ГПУ не сказало. Может быть, это сделает КГБ?..
А пока вернемся к шульгинскому послесловию, из которого я уже обильно черпал нужные сведения. О свиданиях с Якушевым-Федоровым, об истории написания «Трех столиц». А теперь о «провокаторстве» Опперпута, о котором Федоров и Антон Антонович все шлют зашифрованные телеграммы.
Заодно Шульгин излагает то, что узнал из записок Опперпута о судьбе Сиднея Рейли, которого тоже пригласил в Россию «Трест» и поселил на даче под Москвой. Обещано было, что с ним ничего не случится. Когда стало понятно, что Рейли арестуют (по приказу Сталина), Якушев-Федоров пришел в отчаяние и даже грозил «застрелиться», по словам Опперпута. Рейли гордо заявлял, что среди английских офицеров не бывает предателей, и отказывался давать показания. Он хотел вырваться и написать книгу «Великий блеф». Его «обрабатывали» и водили по ночам на расстрелы. Один из чекистов говорил Опперпуту: «Эти иностранцы не могут выдерживать таких картин — просьб о пощаде убиваемых в соединении с матерщиной палачей; это на них так действует, что они готовы после этого на все, лишь бы вырваться на свободу, вырваться на родину и там разоблачить то, что мы тут делаем; они забывают, что разоблачать не придется…»
Рейли повели на прогулку на Воробьевы горы и там его застрелил «лучший стрелок ГПУ» — товарищ Ибрагим.
Одновременно инсценировали схватку на финляндской границе, чтобы создать впечатление — будто бы Рейли убили при переходе границы.
Свое возвращение Шульгин потом приписывал еще и компенсации, которую в ОГПУ обещали Якушеву за Рейли. У Чебышева есть упоминание о том, что, когда после ареста Рейли советский представитель заявил об этом английскому посольству в Берлине, секретарь посольства сказал:
— Правительство его величества не посылает секретных агентов в Россию, и у нас нет сотрудника, которого бы звали капитаном Рейли. Гуд монинг, сэр!
А речь шла о друге Черчилля.
Есть у Чебышева сведения и о том, что настоящая фамилия Опперпута — Упениньш, что он был сыном зажиточного латвийского крестьянина, родился в 1894 году, учился в Рижском политехникуме, в 1915 году поступил в Алексеевское военное училище, воевал на Западном фронте и в Закавказье. Во время Октябрьского переворота арестован, доставлен в Смольный, освобожден, служил в военном комиссариате, а с 1920-го судьба его нам известна… Завербовали их с Якушевым на Лубянке с помощью «химических средств».

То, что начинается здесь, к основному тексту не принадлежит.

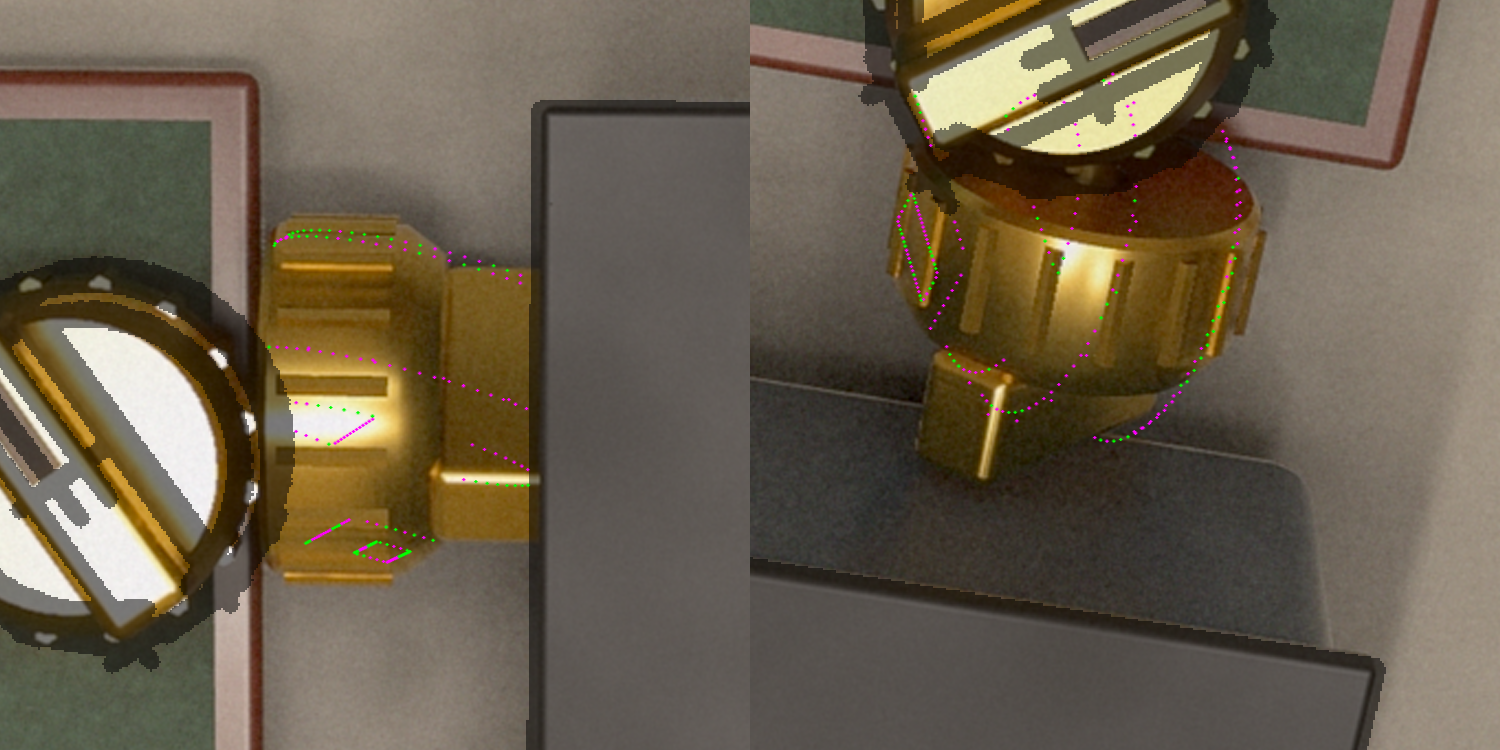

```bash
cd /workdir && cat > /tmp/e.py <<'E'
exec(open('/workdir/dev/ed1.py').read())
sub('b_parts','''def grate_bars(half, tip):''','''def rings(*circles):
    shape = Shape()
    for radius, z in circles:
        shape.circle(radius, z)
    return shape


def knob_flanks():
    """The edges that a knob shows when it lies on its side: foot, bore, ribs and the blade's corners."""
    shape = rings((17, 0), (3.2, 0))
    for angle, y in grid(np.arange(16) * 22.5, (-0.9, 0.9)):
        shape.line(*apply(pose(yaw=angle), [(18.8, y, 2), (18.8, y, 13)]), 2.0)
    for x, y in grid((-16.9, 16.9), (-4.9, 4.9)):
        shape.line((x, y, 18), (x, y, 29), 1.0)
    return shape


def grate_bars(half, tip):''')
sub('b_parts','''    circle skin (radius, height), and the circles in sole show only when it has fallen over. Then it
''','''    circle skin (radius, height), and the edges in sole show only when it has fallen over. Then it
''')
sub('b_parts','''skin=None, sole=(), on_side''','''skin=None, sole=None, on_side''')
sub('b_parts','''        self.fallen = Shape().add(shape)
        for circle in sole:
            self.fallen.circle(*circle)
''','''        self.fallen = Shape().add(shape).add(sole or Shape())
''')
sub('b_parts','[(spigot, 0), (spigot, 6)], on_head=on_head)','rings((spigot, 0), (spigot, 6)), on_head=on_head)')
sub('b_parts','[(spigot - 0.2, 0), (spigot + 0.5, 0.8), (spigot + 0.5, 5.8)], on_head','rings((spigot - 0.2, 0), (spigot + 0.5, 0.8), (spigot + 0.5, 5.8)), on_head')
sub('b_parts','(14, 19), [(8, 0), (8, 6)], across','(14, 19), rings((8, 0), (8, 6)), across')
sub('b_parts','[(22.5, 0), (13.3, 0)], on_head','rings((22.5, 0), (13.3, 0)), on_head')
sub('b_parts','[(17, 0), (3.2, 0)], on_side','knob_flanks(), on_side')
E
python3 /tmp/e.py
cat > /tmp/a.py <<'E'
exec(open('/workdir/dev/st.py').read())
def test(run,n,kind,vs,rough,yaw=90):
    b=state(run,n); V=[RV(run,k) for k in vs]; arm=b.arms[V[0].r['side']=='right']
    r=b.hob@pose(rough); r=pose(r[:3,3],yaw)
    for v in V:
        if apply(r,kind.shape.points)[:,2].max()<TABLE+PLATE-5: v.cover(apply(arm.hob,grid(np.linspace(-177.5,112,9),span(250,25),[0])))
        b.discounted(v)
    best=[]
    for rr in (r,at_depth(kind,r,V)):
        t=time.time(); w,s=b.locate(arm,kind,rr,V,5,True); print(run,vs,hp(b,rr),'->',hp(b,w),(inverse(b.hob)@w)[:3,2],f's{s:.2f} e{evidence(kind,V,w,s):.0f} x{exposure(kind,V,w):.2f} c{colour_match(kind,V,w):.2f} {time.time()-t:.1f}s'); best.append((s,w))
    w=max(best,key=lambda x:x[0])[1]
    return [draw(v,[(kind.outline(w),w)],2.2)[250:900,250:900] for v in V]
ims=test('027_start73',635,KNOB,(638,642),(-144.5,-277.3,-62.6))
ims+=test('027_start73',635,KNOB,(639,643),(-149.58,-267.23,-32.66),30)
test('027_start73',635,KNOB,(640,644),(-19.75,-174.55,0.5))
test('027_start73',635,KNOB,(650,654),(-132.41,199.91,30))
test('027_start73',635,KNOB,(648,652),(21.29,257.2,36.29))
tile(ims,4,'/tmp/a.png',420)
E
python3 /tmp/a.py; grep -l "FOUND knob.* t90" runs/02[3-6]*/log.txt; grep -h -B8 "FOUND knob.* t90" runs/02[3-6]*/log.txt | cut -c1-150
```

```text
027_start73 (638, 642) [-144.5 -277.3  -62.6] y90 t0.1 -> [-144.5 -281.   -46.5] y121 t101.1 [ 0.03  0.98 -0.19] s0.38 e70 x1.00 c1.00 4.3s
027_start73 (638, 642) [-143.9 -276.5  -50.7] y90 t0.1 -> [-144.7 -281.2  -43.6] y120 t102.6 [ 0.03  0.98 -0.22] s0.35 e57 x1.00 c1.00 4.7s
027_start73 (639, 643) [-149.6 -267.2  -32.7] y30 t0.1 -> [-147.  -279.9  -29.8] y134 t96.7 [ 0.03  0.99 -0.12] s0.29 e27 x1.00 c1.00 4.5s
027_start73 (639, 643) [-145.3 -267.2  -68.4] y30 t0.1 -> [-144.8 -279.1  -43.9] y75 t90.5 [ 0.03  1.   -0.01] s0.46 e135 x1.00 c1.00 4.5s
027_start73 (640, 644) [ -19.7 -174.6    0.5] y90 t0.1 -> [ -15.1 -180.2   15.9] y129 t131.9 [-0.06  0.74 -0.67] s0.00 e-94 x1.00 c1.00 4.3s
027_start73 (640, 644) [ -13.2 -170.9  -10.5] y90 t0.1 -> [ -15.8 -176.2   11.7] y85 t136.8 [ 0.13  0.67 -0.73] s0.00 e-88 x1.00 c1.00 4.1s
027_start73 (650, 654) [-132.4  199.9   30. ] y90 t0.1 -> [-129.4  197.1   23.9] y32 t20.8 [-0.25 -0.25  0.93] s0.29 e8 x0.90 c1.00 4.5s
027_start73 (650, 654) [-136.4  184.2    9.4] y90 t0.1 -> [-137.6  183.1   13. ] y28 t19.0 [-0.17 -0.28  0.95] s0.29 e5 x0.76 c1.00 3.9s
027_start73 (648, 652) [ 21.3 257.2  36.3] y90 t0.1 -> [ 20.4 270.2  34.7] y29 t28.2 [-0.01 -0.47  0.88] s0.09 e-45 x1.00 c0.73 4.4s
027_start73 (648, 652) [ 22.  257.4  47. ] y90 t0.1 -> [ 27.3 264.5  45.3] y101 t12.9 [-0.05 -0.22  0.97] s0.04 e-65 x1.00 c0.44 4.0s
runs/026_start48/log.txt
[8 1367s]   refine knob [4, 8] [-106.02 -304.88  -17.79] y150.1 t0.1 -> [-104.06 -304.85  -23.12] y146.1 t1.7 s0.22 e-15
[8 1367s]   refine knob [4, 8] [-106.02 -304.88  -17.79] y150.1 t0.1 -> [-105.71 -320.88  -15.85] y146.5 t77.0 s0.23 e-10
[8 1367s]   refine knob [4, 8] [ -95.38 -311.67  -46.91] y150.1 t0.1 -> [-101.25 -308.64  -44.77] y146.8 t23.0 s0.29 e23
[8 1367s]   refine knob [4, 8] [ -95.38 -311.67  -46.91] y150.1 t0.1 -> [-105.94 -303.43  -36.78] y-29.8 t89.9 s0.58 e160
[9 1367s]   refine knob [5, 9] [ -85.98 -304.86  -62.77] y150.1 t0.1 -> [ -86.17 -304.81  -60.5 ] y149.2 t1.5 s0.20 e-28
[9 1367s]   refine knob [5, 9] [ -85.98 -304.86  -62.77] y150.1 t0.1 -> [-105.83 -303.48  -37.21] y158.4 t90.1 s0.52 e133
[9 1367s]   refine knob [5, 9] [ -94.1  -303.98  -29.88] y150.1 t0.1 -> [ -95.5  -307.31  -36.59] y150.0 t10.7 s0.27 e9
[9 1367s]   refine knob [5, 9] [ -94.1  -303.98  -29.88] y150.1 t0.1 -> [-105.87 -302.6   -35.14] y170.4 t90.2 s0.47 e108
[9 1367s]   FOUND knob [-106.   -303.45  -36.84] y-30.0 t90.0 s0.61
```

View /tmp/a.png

Чебышев считал, что цель ГПУ при создании «Треста» — заставить отказаться от террора, поверить в перерождение советского режима и во «внутренний взрыв».
6 июня 1927 года Чебышев записал в дневнике:
«Один из общественных деятелей стал утверждать, что «Опперпут может играть комедию и теперь». Шульгин справедливо заметил, что непонятно тогда, зачем ему надо было бежать и прикидываться перебежчиком. Он мог продолжать прежнюю игру, ведь его же «белые» считали своим! Какая надобность была ликвидировать целую организацию?..
Шульгин сидел около большой лампы с громадным белым абажуром. На нем была кофта жены, черная, с каким-то бело-серебряным кабалистическим узором. У него было хорошее, молодое, взволнованное лицо…»
Но вернемся к послесловию Шульгина, где Шульгин подвел итоги деятельности «Треста». Все одурачены, летели как бабочки на огонь. Шульгина выпустили, видимо, потому, что нагрузили ответственным поручением — привлечь симпатии Врангеля к «Тресту».
«Трестовики», — писал Шульгин, — которые защищали мою жизнь перед Сталиным или кем-нибудь из них (а, надо думать, такие собеседования были) могли орудовать этим аргументом». Однако Врангель проявил острую проницательность. Ну а кому пошла на пользу книга «Три столицы»?
Мне кажется, что любопытна вся концовка послесловия:
«Якушев знал, приблизительно, мое настроение. Я не скрывал, что считаю погромное разрешение еврейского вопроса великим бедствием для будущей России со многих точек зрения, а также разделял его точку зрения, что террор надо применять с умом. Кроме того, было совершенно ясно, что возрождающаяся, несмотря на большевиков, Россия произвела на меня сильное впечатление и что это не может не отразиться на том, что я напишу.